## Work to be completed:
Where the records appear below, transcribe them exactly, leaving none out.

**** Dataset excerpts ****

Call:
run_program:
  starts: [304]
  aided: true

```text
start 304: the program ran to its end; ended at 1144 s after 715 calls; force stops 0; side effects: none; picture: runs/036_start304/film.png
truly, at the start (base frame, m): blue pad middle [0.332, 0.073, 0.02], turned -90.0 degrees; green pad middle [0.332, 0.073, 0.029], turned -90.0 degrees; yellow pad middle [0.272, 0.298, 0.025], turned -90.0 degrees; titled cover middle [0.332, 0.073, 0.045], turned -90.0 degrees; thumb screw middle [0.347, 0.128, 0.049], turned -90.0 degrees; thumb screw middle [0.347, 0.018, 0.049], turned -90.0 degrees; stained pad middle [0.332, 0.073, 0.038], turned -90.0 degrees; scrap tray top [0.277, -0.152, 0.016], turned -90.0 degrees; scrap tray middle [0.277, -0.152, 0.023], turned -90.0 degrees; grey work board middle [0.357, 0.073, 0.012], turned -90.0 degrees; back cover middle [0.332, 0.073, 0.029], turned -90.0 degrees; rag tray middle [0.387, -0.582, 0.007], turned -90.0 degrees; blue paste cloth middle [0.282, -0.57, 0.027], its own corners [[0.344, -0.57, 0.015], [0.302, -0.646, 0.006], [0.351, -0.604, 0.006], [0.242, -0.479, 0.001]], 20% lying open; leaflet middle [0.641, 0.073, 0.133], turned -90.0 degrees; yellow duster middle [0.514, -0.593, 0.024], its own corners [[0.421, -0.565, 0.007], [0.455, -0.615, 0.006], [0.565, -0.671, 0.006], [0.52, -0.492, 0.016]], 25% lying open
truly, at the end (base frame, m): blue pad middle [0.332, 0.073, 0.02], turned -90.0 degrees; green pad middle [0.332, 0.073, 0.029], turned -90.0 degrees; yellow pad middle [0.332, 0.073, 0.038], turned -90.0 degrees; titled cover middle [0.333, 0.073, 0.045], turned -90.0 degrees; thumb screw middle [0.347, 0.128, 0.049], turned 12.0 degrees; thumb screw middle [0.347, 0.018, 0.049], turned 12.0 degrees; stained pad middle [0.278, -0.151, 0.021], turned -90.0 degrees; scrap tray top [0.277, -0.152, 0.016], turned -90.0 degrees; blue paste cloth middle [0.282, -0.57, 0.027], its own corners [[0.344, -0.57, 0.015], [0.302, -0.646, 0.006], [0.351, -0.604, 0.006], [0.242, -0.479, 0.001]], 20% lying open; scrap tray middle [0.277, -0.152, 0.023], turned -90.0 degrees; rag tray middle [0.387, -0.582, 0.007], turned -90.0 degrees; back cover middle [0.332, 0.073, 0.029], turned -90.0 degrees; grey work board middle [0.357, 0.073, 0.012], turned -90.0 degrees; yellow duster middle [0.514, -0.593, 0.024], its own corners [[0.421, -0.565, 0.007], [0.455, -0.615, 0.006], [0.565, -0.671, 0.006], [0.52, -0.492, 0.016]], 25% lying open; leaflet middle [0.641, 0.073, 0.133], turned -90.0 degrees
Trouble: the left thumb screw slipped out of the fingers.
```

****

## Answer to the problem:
Call:
run_program:
  starts: [304]
  aided: true

```text
start 304: the program ran to its end; ended at 1144 s after 715 calls; force stops 0; side effects: none; picture: runs/036_start304/film.png
truly, at the start (base frame, m): blue pad middle [0.332, 0.073, 0.02], turned -90.0 degrees; green pad middle [0.332, 0.073, 0.029], turned -90.0 degrees; yellow pad middle [0.272, 0.298, 0.025], turned -90.0 degrees; titled cover middle [0.332, 0.073, 0.045], turned -90.0 degrees; thumb screw middle [0.347, 0.128, 0.049], turned -90.0 degrees; thumb screw middle [0.347, 0.018, 0.049], turned -90.0 degrees; stained pad middle [0.332, 0.073, 0.038], turned -90.0 degrees; scrap tray top [0.277, -0.152, 0.016], turned -90.0 degrees; scrap tray middle [0.277, -0.152, 0.023], turned -90.0 degrees; grey work board middle [0.357, 0.073, 0.012], turned -90.0 degrees; back cover middle [0.332, 0.073, 0.029], turned -90.0 degrees; rag tray middle [0.387, -0.582, 0.007], turned -90.0 degrees; blue paste cloth middle [0.282, -0.57, 0.027], its own corners [[0.344, -0.57, 0.015], [0.302, -0.646, 0.006], [0.351, -0.604, 0.006], [0.242, -0.479, 0.001]], 20% lying open; leaflet middle [0.641, 0.073, 0.133], turned -90.0 degrees; yellow duster middle [0.514, -0.593, 0.024], its own corners [[0.421, -0.565, 0.007], [0.455, -0.615, 0.006], [0.565, -0.671, 0.006], [0.52, -0.492, 0.016]], 25% lying open
truly, at the end (base frame, m): blue pad middle [0.332, 0.073, 0.02], turned -90.0 degrees; green pad middle [0.332, 0.073, 0.029], turned -90.0 degrees; yellow pad middle [0.332, 0.073, 0.038], turned -90.0 degrees; titled cover middle [0.333, 0.073, 0.045], turned -90.0 degrees; thumb screw middle [0.347, 0.128, 0.049], turned 12.0 degrees; thumb screw middle [0.347, 0.018, 0.049], turned 12.0 degrees; stained pad middle [0.278, -0.151, 0.021], turned -90.0 degrees; scrap tray top [0.277, -0.152, 0.016], turned -90.0 degrees; blue paste cloth middle [0.282, -0.57, 0.027], its own corners [[0.344, -0.57, 0.015], [0.302, -0.646, 0.006], [0.351, -0.604, 0.006], [0.242, -0.479, 0.001]], 20% lying open; scrap tray middle [0.277, -0.152, 0.023], turned -90.0 degrees; rag tray middle [0.387, -0.582, 0.007], turned -90.0 degrees; back cover middle [0.332, 0.073, 0.029], turned -90.0 degrees; grey work board middle [0.357, 0.073, 0.012], turned -90.0 degrees; yellow duster middle [0.514, -0.593, 0.024], its own corners [[0.421, -0.565, 0.007], [0.455, -0.615, 0.006], [0.565, -0.671, 0.006], [0.52, -0.492, 0.016]], 25% lying open; leaflet middle [0.641, 0.073, 0.133], turned -90.0 degrees
Trouble: the left thumb screw slipped out of the fingers.
```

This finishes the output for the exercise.